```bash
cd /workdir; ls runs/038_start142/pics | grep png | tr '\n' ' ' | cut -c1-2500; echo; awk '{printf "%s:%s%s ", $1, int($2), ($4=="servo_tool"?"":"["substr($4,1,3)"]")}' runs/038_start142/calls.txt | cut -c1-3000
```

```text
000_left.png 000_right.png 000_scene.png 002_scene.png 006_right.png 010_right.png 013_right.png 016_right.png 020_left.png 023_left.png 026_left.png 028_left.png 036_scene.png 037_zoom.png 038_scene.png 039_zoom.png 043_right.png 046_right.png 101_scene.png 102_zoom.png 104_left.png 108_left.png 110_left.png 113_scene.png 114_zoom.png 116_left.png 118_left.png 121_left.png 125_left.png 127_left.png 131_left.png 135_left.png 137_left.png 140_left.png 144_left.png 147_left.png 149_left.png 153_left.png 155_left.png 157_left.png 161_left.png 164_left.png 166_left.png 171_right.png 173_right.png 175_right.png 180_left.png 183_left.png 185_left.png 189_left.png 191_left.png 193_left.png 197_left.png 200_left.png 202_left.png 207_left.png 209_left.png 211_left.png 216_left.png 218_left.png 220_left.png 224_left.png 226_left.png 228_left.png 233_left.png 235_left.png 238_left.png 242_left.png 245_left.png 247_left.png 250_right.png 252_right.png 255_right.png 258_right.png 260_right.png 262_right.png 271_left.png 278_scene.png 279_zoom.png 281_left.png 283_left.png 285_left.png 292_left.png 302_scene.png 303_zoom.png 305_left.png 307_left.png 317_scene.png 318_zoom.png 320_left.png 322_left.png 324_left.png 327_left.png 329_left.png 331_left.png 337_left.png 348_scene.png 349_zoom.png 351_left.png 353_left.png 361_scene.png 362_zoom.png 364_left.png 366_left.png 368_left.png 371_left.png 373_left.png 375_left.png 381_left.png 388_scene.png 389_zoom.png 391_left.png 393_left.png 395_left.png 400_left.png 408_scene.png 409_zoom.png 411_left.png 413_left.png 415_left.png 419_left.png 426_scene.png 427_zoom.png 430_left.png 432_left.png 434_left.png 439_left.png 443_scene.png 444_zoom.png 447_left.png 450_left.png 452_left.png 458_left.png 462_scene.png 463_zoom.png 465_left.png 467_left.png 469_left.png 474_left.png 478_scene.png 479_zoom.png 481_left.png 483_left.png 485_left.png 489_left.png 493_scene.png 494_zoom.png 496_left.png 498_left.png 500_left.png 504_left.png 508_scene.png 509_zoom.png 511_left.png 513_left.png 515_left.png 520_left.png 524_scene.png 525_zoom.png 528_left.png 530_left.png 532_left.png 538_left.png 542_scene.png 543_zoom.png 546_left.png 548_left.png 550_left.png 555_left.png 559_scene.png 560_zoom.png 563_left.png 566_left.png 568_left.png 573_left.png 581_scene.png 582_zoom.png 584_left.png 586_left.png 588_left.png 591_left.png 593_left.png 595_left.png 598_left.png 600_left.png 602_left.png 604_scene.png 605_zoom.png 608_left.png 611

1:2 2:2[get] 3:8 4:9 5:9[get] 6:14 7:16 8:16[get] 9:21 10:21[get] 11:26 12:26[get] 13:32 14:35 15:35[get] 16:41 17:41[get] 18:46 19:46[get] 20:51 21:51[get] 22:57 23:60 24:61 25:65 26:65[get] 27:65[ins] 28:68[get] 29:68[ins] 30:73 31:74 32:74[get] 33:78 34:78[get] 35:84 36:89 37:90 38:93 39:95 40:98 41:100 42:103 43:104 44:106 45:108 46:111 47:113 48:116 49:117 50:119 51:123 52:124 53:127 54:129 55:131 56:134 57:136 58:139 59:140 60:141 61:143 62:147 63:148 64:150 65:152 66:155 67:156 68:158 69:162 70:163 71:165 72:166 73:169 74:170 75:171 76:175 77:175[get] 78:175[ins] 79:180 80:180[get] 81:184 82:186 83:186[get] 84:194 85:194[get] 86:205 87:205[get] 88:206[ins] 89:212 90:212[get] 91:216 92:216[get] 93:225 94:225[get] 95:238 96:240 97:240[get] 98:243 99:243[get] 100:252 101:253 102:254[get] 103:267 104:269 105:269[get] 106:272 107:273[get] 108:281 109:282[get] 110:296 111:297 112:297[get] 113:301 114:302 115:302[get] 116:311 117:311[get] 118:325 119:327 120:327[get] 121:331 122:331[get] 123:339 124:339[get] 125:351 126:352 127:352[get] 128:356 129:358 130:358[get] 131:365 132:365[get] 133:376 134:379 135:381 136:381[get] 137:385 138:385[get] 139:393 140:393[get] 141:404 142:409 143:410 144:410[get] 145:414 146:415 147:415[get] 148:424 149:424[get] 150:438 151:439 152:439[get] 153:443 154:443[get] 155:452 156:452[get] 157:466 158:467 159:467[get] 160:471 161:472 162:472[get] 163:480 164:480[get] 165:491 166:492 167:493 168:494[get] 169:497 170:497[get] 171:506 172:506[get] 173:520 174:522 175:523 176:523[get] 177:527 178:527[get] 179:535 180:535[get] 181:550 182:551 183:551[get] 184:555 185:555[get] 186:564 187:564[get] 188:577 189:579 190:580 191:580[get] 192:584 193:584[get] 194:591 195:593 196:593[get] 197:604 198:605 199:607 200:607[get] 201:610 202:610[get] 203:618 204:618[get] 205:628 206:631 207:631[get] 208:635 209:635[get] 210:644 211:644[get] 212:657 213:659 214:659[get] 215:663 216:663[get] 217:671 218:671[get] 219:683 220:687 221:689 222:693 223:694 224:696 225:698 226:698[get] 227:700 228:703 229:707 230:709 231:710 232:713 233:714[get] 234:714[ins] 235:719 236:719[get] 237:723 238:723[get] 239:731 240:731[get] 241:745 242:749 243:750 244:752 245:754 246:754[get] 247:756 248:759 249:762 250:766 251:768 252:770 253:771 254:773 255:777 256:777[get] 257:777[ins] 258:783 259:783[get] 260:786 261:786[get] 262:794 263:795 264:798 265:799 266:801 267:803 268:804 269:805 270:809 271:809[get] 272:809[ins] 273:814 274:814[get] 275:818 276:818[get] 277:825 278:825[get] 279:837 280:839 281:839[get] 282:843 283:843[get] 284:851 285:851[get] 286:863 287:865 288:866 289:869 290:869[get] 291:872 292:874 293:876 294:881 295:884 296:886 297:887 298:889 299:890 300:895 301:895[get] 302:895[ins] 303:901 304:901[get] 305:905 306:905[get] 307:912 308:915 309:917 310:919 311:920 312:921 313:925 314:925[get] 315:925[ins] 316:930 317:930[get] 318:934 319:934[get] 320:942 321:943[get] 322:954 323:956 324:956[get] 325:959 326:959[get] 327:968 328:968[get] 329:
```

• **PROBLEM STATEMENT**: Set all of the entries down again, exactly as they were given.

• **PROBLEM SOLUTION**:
```bash
cd /workdir; ls runs/038_start142/pics | grep png | tr '\n' ' ' | cut -c1-2500; echo; awk '{printf "%s:%s%s ", $1, int($2), ($4=="servo_tool"?"":"["substr($4,1,3)"]")}' runs/038_start142/calls.txt | cut -c1-3000
```

```text
000_left.png 000_right.png 000_scene.png 002_scene.png 006_right.png 010_right.png 013_right.png 016_right.png 020_left.png 023_left.png 026_left.png 028_left.png 036_scene.png 037_zoom.png 038_scene.png 039_zoom.png 043_right.png 046_right.png 101_scene.png 102_zoom.png 104_left.png 108_left.png 110_left.png 113_scene.png 114_zoom.png 116_left.png 118_left.png 121_left.png 125_left.png 127_left.png 131_left.png 135_left.png 137_left.png 140_left.png 144_left.png 147_left.png 149_left.png 153_left.png 155_left.png 157_left.png 161_left.png 164_left.png 166_left.png 171_right.png 173_right.png 175_right.png 180_left.png 183_left.png 185_left.png 189_left.png 191_left.png 193_left.png 197_left.png 200_left.png 202_left.png 207_left.png 209_left.png 211_left.png 216_left.png 218_left.png 220_left.png 224_left.png 226_left.png 228_left.png 233_left.png 235_left.png 238_left.png 242_left.png 245_left.png 247_left.png 250_right.png 252_right.png 255_right.png 258_right.png 260_right.png 262_right.png 271_left.png 278_scene.png 279_zoom.png 281_left.png 283_left.png 285_left.png 292_left.png 302_scene.png 303_zoom.png 305_left.png 307_left.png 317_scene.png 318_zoom.png 320_left.png 322_left.png 324_left.png 327_left.png 329_left.png 331_left.png 337_left.png 348_scene.png 349_zoom.png 351_left.png 353_left.png 361_scene.png 362_zoom.png 364_left.png 366_left.png 368_left.png 371_left.png 373_left.png 375_left.png 381_left.png 388_scene.png 389_zoom.png 391_left.png 393_left.png 395_left.png 400_left.png 408_scene.png 409_zoom.png 411_left.png 413_left.png 415_left.png 419_left.png 426_scene.png 427_zoom.png 430_left.png 432_left.png 434_left.png 439_left.png 443_scene.png 444_zoom.png 447_left.png 450_left.png 452_left.png 458_left.png 462_scene.png 463_zoom.png 465_left.png 467_left.png 469_left.png 474_left.png 478_scene.png 479_zoom.png 481_left.png 483_left.png 485_left.png 489_left.png 493_scene.png 494_zoom.png 496_left.png 498_left.png 500_left.png 504_left.png 508_scene.png 509_zoom.png 511_left.png 513_left.png 515_left.png 520_left.png 524_scene.png 525_zoom.png 528_left.png 530_left.png 532_left.png 538_left.png 542_scene.png 543_zoom.png 546_left.png 548_left.png 550_left.png 555_left.png 559_scene.png 560_zoom.png 563_left.png 566_left.png 568_left.png 573_left.png 581_scene.png 582_zoom.png 584_left.png 586_left.png 588_left.png 591_left.png 593_left.png 595_left.png 598_left.png 600_left.png 602_left.png 604_scene.png 605_zoom.png 608_left.png 611

1:2 2:2[get] 3:8 4:9 5:9[get] 6:14 7:16 8:16[get] 9:21 10:21[get] 11:26 12:26[get] 13:32 14:35 15:35[get] 16:41 17:41[get] 18:46 19:46[get] 20:51 21:51[get] 22:57 23:60 24:61 25:65 26:65[get] 27:65[ins] 28:68[get] 29:68[ins] 30:73 31:74 32:74[get] 33:78 34:78[get] 35:84 36:89 37:90 38:93 39:95 40:98 41:100 42:103 43:104 44:106 45:108 46:111 47:113 48:116 49:117 50:119 51:123 52:124 53:127 54:129 55:131 56:134 57:136 58:139 59:140 60:141 61:143 62:147 63:148 64:150 65:152 66:155 67:156 68:158 69:162 70:163 71:165 72:166 73:169 74:170 75:171 76:175 77:175[get] 78:175[ins] 79:180 80:180[get] 81:184 82:186 83:186[get] 84:194 85:194[get] 86:205 87:205[get] 88:206[ins] 89:212 90:212[get] 91:216 92:216[get] 93:225 94:225[get] 95:238 96:240 97:240[get] 98:243 99:243[get] 100:252 101:253 102:254[get] 103:267 104:269 105:269[get] 106:272 107:273[get] 108:281 109:282[get] 110:296 111:297 112:297[get] 113:301 114:302 115:302[get] 116:311 117:311[get] 118:325 119:327 120:327[get] 121:331 122:331[get] 123:339 124:339[get] 125:351 126:352 127:352[get] 128:356 129:358 130:358[get] 131:365 132:365[get] 133:376 134:379 135:381 136:381[get] 137:385 138:385[get] 139:393 140:393[get] 141:404 142:409 143:410 144:410[get] 145:414 146:415 147:415[get] 148:424 149:424[get] 150:438 151:439 152:439[get] 153:443 154:443[get] 155:452 156:452[get] 157:466 158:467 159:467[get] 160:471 161:472 162:472[get] 163:480 164:480[get] 165:491 166:492 167:493 168:494[get] 169:497 170:497[get] 171:506 172:506[get] 173:520 174:522 175:523 176:523[get] 177:527 178:527[get] 179:535 180:535[get] 181:550 182:551 183:551[get] 184:555 185:555[get] 186:564 187:564[get] 188:577 189:579 190:580 191:580[get] 192:584 193:584[get] 194:591 195:593 196:593[get] 197:604 198:605 199:607 200:607[get] 201:610 202:610[get] 203:618 204:618[get] 205:628 206:631 207:631[get] 208:635 209:635[get] 210:644 211:644[get] 212:657 213:659 214:659[get] 215:663 216:663[get] 217:671 218:671[get] 219:683 220:687 221:689 222:693 223:694 224:696 225:698 226:698[get] 227:700 228:703 229:707 230:709 231:710 232:713 233:714[get] 234:714[ins] 235:719 236:719[get] 237:723 238:723[get] 239:731 240:731[get] 241:745 242:749 243:750 244:752 245:754 246:754[get] 247:756 248:759 249:762 250:766 251:768 252:770 253:771 254:773 255:777 256:777[get] 257:777[ins] 258:783 259:783[get] 260:786 261:786[get] 262:794 263:795 264:798 265:799 266:801 267:803 268:804 269:805 270:809 271:809[get] 272:809[ins] 273:814 274:814[get] 275:818 276:818[get] 277:825 278:825[get] 279:837 280:839 281:839[get] 282:843 283:843[get] 284:851 285:851[get] 286:863 287:865 288:866 289:869 290:869[get] 291:872 292:874 293:876 294:881 295:884 296:886 297:887 298:889 299:890 300:895 301:895[get] 302:895[ins] 303:901 304:901[get] 305:905 306:905[get] 307:912 308:915 309:917 310:919 311:920 312:921 313:925 314:925[get] 315:925[ins] 316:930 317:930[get] 318:934 319:934[get] 320:942 321:943[get] 322:954 323:956 324:956[get] 325:959 326:959[get] 327:968 328:968[get] 329:
```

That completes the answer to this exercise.